黄昏バラッド
「まあ、本当は客じゃなくて従業員として来て欲しいんだけどね」
鉄さんはパソコンの前に戻り、またなにかの作業をしていた。
「従業員として?私はぜんぜん大丈夫ですけど……」
「いやいや、麻耶ちゃん未成年だから夜働かせたら怒られるし。夜は酒も出すからさ」
ちょっと夜のサンセットも面白そうだけど、鉄さんが捕まったりしたら大変だからダメだね。

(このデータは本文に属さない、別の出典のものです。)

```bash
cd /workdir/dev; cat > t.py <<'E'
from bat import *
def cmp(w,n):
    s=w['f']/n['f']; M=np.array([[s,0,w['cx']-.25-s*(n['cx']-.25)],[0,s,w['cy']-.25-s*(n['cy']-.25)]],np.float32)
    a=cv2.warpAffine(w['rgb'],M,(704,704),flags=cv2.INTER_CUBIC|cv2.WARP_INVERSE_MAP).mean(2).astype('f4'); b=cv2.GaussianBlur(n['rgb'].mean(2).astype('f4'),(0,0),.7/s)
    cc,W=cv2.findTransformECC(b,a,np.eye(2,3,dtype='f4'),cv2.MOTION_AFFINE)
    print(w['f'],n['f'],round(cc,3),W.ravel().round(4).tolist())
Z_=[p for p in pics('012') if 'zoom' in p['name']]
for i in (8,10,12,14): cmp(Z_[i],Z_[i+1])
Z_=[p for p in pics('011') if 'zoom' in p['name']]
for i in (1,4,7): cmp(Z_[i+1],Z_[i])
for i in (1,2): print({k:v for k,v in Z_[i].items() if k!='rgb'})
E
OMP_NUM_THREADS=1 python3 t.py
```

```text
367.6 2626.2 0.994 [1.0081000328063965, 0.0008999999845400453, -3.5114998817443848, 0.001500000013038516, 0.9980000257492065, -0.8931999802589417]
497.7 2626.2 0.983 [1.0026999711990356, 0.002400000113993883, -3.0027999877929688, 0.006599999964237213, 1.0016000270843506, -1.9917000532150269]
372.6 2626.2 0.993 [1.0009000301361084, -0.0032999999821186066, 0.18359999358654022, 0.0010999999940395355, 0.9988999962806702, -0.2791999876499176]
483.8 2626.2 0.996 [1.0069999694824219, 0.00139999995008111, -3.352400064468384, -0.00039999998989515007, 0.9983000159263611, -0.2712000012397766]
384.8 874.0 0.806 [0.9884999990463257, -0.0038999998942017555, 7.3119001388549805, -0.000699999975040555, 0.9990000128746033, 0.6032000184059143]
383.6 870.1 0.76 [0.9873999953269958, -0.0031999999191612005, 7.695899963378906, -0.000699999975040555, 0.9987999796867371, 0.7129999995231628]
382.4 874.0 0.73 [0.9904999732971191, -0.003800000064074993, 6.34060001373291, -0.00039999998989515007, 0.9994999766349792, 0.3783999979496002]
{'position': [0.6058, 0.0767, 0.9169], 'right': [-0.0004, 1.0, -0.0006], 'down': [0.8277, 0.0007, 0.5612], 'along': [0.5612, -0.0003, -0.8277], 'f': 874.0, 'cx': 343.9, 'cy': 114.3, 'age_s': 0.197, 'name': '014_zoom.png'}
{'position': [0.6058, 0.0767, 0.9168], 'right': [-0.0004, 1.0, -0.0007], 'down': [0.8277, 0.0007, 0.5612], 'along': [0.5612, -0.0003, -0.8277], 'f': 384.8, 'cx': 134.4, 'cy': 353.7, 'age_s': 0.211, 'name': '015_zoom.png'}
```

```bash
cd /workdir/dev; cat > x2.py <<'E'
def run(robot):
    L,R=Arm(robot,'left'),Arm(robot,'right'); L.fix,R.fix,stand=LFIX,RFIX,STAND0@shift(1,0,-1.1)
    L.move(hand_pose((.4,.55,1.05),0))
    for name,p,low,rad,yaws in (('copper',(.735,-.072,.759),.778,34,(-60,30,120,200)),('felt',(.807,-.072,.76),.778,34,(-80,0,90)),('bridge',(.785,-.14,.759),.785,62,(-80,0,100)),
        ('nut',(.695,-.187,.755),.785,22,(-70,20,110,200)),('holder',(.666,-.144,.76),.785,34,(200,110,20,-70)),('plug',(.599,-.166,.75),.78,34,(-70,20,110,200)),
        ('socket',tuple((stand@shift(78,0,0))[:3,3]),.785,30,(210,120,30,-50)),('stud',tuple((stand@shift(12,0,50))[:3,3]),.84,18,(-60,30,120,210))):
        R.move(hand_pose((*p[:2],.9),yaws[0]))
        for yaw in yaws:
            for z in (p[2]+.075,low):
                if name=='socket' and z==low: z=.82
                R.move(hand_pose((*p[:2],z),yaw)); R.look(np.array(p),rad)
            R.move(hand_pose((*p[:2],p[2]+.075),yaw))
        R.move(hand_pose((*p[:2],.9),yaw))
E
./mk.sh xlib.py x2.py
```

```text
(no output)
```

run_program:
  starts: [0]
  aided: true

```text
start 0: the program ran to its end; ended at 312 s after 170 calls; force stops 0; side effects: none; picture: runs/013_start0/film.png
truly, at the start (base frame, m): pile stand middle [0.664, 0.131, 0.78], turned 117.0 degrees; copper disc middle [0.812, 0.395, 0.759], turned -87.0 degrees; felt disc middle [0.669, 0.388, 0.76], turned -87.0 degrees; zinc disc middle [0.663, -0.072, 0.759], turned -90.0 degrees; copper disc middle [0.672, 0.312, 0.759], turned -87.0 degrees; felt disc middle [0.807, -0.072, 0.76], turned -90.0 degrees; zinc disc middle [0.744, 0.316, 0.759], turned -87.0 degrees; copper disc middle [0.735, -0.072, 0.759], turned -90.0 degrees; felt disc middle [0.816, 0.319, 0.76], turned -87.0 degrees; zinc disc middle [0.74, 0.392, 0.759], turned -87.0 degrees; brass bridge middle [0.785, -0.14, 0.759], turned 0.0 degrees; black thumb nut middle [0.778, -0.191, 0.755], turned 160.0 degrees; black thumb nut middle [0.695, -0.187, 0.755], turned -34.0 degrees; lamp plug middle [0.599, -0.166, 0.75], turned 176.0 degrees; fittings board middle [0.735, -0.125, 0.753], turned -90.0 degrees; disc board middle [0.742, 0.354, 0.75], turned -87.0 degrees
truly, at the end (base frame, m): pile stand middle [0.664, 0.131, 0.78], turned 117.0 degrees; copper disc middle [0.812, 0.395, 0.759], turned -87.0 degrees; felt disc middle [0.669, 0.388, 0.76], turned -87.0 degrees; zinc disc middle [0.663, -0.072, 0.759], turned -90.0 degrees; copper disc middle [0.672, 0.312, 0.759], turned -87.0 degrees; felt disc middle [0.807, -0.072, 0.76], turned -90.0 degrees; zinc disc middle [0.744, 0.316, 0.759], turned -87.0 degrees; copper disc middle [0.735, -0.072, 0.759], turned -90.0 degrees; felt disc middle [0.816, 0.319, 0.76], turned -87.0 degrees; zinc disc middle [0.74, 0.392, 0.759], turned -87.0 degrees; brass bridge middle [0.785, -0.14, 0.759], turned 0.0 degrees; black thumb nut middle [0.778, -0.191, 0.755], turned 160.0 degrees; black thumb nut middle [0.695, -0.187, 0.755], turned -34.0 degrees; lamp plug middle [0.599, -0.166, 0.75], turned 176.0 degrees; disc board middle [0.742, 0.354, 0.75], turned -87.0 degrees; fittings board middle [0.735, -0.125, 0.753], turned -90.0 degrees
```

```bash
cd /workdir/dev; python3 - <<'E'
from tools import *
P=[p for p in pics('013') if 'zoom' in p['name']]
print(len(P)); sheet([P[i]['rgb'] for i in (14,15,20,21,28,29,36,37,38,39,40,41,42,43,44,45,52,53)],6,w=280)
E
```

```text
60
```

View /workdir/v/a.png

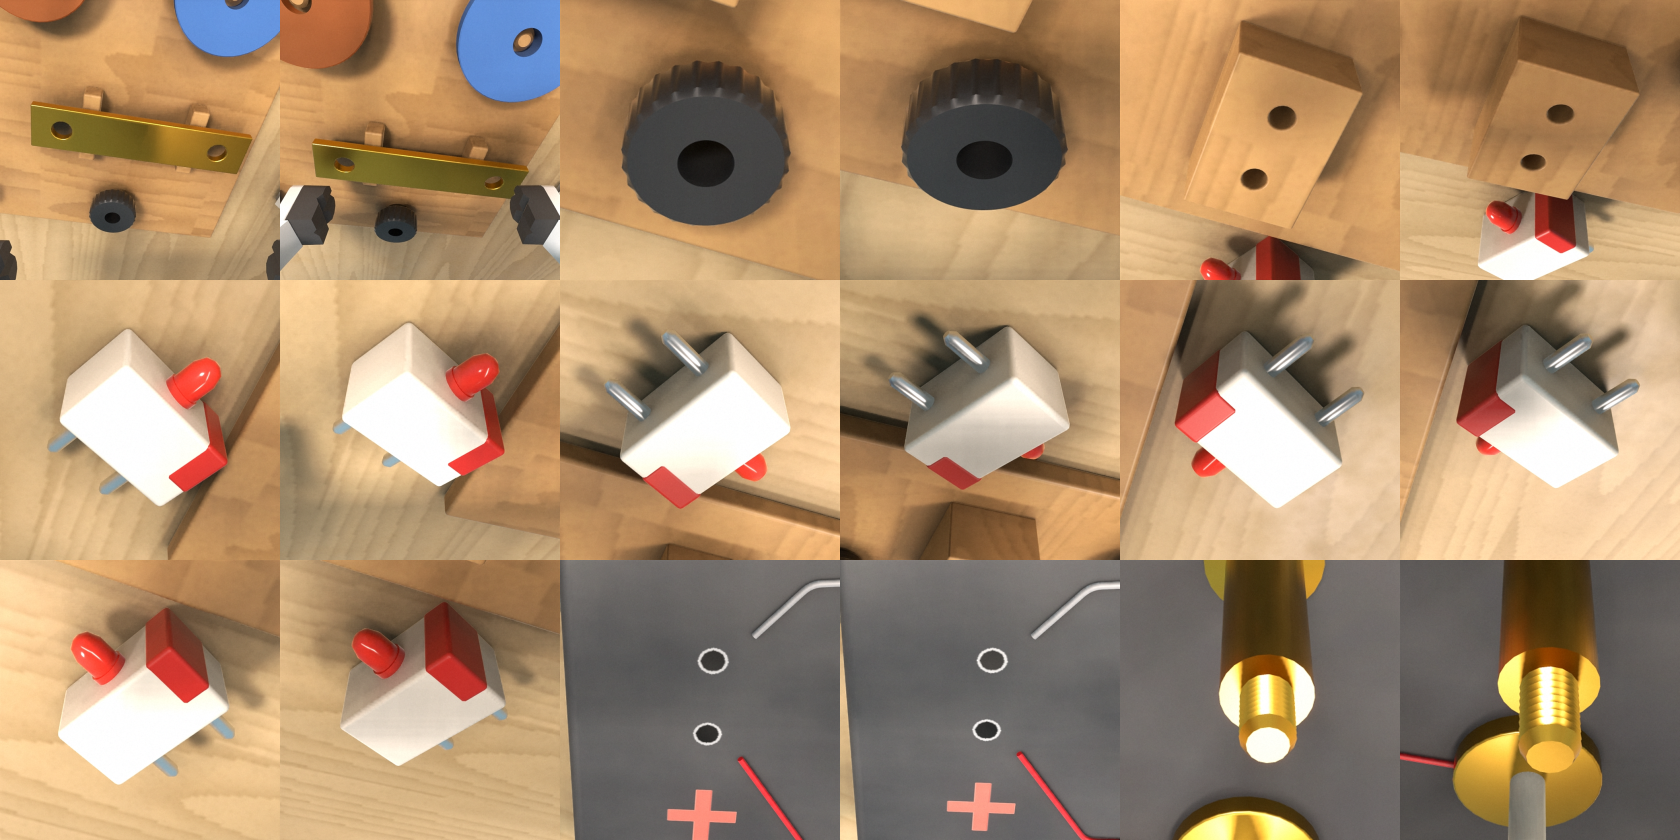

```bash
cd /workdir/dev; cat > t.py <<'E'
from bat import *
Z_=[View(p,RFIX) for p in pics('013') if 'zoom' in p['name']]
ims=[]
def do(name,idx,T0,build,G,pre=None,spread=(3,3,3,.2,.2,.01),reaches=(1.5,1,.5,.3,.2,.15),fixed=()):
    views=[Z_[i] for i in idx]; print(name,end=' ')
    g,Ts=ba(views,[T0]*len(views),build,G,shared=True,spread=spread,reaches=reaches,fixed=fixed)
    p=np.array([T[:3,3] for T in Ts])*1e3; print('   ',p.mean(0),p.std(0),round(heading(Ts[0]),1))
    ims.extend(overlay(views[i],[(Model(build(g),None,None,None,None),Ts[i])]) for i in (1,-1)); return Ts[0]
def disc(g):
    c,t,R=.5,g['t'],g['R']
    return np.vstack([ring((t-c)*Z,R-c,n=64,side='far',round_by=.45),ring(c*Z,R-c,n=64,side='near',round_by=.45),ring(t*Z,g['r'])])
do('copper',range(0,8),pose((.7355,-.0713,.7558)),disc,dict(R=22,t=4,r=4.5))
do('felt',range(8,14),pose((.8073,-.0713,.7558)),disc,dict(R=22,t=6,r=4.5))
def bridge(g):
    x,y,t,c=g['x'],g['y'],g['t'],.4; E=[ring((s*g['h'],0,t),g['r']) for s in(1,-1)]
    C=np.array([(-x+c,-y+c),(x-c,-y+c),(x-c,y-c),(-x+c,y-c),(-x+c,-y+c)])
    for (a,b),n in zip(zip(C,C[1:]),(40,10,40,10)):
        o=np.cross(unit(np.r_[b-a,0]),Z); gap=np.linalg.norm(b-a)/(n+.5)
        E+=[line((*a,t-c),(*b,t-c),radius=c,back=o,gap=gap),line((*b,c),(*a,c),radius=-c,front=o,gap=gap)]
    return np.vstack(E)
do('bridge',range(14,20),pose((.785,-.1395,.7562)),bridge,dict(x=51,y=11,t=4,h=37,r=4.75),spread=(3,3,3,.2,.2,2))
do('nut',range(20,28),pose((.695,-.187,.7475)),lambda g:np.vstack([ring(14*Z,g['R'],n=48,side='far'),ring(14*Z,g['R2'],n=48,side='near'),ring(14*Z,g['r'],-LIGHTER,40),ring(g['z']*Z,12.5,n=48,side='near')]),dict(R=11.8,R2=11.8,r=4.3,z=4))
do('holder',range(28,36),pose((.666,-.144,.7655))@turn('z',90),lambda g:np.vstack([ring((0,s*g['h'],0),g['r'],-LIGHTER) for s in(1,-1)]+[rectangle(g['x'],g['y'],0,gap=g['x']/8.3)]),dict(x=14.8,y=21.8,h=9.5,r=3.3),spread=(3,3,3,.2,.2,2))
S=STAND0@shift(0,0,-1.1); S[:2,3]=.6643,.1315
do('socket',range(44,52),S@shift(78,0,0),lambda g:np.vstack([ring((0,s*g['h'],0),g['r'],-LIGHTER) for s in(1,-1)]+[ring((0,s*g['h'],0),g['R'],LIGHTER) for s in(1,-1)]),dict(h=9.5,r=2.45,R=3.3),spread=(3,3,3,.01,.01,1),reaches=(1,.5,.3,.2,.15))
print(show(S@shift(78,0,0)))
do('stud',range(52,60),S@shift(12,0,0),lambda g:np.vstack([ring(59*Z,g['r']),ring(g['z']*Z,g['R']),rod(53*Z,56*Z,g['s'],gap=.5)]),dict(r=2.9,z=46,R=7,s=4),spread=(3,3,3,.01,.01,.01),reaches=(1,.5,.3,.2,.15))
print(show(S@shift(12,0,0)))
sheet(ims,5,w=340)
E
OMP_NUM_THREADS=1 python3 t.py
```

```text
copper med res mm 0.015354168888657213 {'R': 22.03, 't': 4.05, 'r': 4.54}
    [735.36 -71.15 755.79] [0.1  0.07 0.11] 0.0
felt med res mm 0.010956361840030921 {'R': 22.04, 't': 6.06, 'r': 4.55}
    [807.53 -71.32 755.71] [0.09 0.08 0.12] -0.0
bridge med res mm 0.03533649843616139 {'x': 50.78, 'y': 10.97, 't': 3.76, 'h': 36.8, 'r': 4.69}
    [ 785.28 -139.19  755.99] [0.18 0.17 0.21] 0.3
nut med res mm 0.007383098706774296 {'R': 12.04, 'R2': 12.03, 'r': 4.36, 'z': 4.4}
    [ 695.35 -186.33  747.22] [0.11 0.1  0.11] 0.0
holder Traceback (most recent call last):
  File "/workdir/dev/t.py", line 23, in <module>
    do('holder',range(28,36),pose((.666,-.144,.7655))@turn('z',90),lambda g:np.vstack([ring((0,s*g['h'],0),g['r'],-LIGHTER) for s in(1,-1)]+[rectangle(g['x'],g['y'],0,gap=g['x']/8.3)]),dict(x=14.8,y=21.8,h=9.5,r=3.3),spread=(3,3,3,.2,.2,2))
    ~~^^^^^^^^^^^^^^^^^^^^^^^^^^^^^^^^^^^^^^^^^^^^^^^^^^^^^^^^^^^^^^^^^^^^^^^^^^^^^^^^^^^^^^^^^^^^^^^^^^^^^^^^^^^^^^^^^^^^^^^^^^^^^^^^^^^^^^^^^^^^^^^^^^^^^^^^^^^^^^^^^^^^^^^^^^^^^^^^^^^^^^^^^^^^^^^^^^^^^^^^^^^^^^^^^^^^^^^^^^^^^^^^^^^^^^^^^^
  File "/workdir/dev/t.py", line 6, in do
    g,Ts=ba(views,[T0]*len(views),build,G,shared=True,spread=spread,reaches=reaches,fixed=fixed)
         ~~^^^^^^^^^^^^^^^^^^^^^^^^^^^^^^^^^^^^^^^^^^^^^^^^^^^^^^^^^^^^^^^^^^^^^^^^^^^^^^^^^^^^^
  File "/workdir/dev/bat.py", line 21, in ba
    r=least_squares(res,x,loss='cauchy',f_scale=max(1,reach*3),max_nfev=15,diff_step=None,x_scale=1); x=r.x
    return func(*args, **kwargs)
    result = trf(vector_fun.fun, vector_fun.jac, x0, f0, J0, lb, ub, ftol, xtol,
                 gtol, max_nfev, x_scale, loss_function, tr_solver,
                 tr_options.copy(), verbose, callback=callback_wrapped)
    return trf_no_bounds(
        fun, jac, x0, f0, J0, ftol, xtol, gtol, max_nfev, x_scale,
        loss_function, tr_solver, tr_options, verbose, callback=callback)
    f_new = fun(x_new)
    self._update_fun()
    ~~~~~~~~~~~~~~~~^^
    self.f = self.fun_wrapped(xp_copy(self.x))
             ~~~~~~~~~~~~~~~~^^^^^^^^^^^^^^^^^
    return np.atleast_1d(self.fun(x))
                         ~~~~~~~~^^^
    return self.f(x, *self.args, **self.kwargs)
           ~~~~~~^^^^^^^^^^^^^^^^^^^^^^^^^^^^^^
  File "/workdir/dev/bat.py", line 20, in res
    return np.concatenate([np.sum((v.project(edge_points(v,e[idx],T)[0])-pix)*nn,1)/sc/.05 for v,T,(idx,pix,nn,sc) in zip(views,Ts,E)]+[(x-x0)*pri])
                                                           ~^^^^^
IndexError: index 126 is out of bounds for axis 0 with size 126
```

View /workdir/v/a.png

でも私がいなくても他に従業員はいるし、人手は足りてると思うけど。
「あいつらほとんどステージに上がるから夜は人手不足なんだよなあ」
私の心の声が聞こえたみたいに鉄さんが言う。
あいつら?ステージ?どういうこと?
「ここで働いてる連中はみんなバンドマンだから。あそこの隅に段差があるだろ?あれがステージになるの」
それってゆっきーさんやたかみーさんも?みんな音楽をやってる人たちだったんだ。
しかも夜はあのステージで演奏するってことだよね?
どんな感じなんだろう。見てみたいな。
「ちなみに俺もバンドマンだけどね。楽器はベース」
そういえば鉄さんはサクとバンドをやってたって言ってた。
サクはギターで鉄さんはベース。
サクのギターや歌はいつも聞いてるけど、きっとバンドの音色とはぜんぜん違うんだろうな。